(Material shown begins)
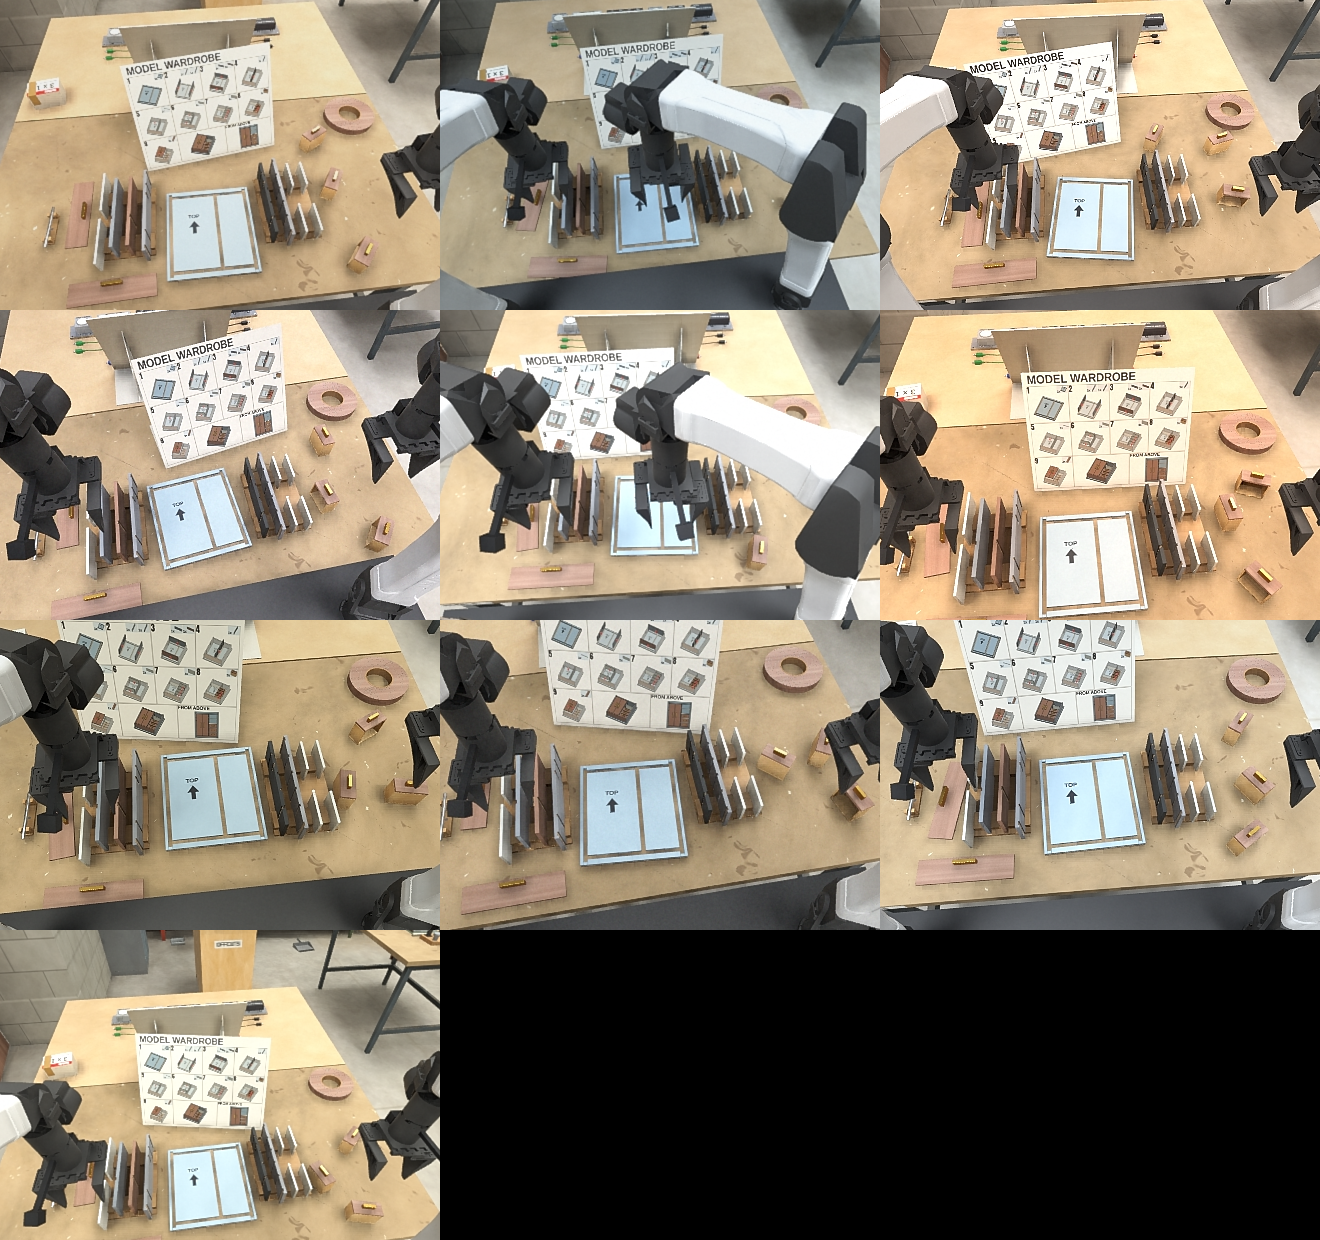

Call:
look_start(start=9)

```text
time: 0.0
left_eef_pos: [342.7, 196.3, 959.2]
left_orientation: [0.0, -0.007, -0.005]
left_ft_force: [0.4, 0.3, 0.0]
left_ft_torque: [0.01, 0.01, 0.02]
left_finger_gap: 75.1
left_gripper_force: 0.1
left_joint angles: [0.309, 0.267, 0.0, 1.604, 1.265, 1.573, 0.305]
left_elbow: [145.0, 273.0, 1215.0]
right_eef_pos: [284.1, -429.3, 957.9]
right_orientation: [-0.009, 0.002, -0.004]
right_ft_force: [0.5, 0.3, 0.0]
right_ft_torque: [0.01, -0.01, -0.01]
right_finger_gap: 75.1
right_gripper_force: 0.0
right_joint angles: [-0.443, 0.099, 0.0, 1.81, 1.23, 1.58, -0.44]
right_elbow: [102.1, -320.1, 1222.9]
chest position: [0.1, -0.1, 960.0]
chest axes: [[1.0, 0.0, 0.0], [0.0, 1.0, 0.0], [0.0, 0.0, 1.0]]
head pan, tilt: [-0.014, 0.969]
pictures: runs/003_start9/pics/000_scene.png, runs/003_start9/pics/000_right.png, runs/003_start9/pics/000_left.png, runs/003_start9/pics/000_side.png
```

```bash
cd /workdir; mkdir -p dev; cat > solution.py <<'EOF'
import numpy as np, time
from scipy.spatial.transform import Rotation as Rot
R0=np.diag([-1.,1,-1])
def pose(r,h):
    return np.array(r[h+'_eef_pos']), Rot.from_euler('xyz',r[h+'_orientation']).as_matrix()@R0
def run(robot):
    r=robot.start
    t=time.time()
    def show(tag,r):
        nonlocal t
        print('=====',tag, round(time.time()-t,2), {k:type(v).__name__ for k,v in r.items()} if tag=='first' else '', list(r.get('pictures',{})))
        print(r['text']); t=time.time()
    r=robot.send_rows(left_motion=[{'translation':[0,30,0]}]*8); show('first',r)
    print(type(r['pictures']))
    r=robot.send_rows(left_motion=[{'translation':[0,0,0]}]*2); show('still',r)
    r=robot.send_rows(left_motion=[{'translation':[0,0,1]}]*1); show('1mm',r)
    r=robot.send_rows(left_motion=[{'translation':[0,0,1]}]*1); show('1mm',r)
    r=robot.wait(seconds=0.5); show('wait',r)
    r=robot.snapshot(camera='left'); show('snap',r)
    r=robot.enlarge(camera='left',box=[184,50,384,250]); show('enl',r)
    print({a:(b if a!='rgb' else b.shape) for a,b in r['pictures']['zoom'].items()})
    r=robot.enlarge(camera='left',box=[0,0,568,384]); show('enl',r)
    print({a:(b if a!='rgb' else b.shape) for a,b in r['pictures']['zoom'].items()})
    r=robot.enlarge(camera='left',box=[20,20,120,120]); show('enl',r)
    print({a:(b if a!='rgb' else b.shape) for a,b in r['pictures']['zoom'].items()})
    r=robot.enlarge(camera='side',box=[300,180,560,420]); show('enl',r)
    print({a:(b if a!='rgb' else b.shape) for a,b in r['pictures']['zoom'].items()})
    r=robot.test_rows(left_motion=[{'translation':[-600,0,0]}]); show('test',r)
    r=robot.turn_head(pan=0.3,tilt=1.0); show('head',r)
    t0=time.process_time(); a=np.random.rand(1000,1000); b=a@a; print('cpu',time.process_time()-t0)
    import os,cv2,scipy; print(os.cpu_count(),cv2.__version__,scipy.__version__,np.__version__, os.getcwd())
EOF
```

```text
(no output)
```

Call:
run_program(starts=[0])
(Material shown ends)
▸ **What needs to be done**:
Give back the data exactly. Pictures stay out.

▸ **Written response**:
Call:
look_start(start=9)

```text
time: 0.0
left_eef_pos: [342.7, 196.3, 959.2]
left_orientation: [0.0, -0.007, -0.005]
left_ft_force: [0.4, 0.3, 0.0]
left_ft_torque: [0.01, 0.01, 0.02]
left_finger_gap: 75.1
left_gripper_force: 0.1
left_joint angles: [0.309, 0.267, 0.0, 1.604, 1.265, 1.573, 0.305]
left_elbow: [145.0, 273.0, 1215.0]
right_eef_pos: [284.1, -429.3, 957.9]
right_orientation: [-0.009, 0.002, -0.004]
right_ft_force: [0.5, 0.3, 0.0]
right_ft_torque: [0.01, -0.01, -0.01]
right_finger_gap: 75.1
right_gripper_force: 0.0
right_joint angles: [-0.443, 0.099, 0.0, 1.81, 1.23, 1.58, -0.44]
right_elbow: [102.1, -320.1, 1222.9]
chest position: [0.1, -0.1, 960.0]
chest axes: [[1.0, 0.0, 0.0], [0.0, 1.0, 0.0], [0.0, 0.0, 1.0]]
head pan, tilt: [-0.014, 0.969]
pictures: runs/003_start9/pics/000_scene.png, runs/003_start9/pics/000_right.png, runs/003_start9/pics/000_left.png, runs/003_start9/pics/000_side.png
```

```bash
cd /workdir; mkdir -p dev; cat > solution.py <<'EOF'
import numpy as np, time
from scipy.spatial.transform import Rotation as Rot
R0=np.diag([-1.,1,-1])
def pose(r,h):
    return np.array(r[h+'_eef_pos']), Rot.from_euler('xyz',r[h+'_orientation']).as_matrix()@R0
def run(robot):
    r=robot.start
    t=time.time()
    def show(tag,r):
        nonlocal t
        print('=====',tag, round(time.time()-t,2), {k:type(v).__name__ for k,v in r.items()} if tag=='first' else '', list(r.get('pictures',{})))
        print(r['text']); t=time.time()
    r=robot.send_rows(left_motion=[{'translation':[0,30,0]}]*8); show('first',r)
    print(type(r['pictures']))
    r=robot.send_rows(left_motion=[{'translation':[0,0,0]}]*2); show('still',r)
    r=robot.send_rows(left_motion=[{'translation':[0,0,1]}]*1); show('1mm',r)
    r=robot.send_rows(left_motion=[{'translation':[0,0,1]}]*1); show('1mm',r)
    r=robot.wait(seconds=0.5); show('wait',r)
    r=robot.snapshot(camera='left'); show('snap',r)
    r=robot.enlarge(camera='left',box=[184,50,384,250]); show('enl',r)
    print({a:(b if a!='rgb' else b.shape) for a,b in r['pictures']['zoom'].items()})
    r=robot.enlarge(camera='left',box=[0,0,568,384]); show('enl',r)
    print({a:(b if a!='rgb' else b.shape) for a,b in r['pictures']['zoom'].items()})
    r=robot.enlarge(camera='left',box=[20,20,120,120]); show('enl',r)
    print({a:(b if a!='rgb' else b.shape) for a,b in r['pictures']['zoom'].items()})
    r=robot.enlarge(camera='side',box=[300,180,560,420]); show('enl',r)
    print({a:(b if a!='rgb' else b.shape) for a,b in r['pictures']['zoom'].items()})
    r=robot.test_rows(left_motion=[{'translation':[-600,0,0]}]); show('test',r)
    r=robot.turn_head(pan=0.3,tilt=1.0); show('head',r)
    t0=time.process_time(); a=np.random.rand(1000,1000); b=a@a; print('cpu',time.process_time()-t0)
    import os,cv2,scipy; print(os.cpu_count(),cv2.__version__,scipy.__version__,np.__version__, os.getcwd())
EOF
```

```text
(no output)
```

Call:
run_program(starts=[0])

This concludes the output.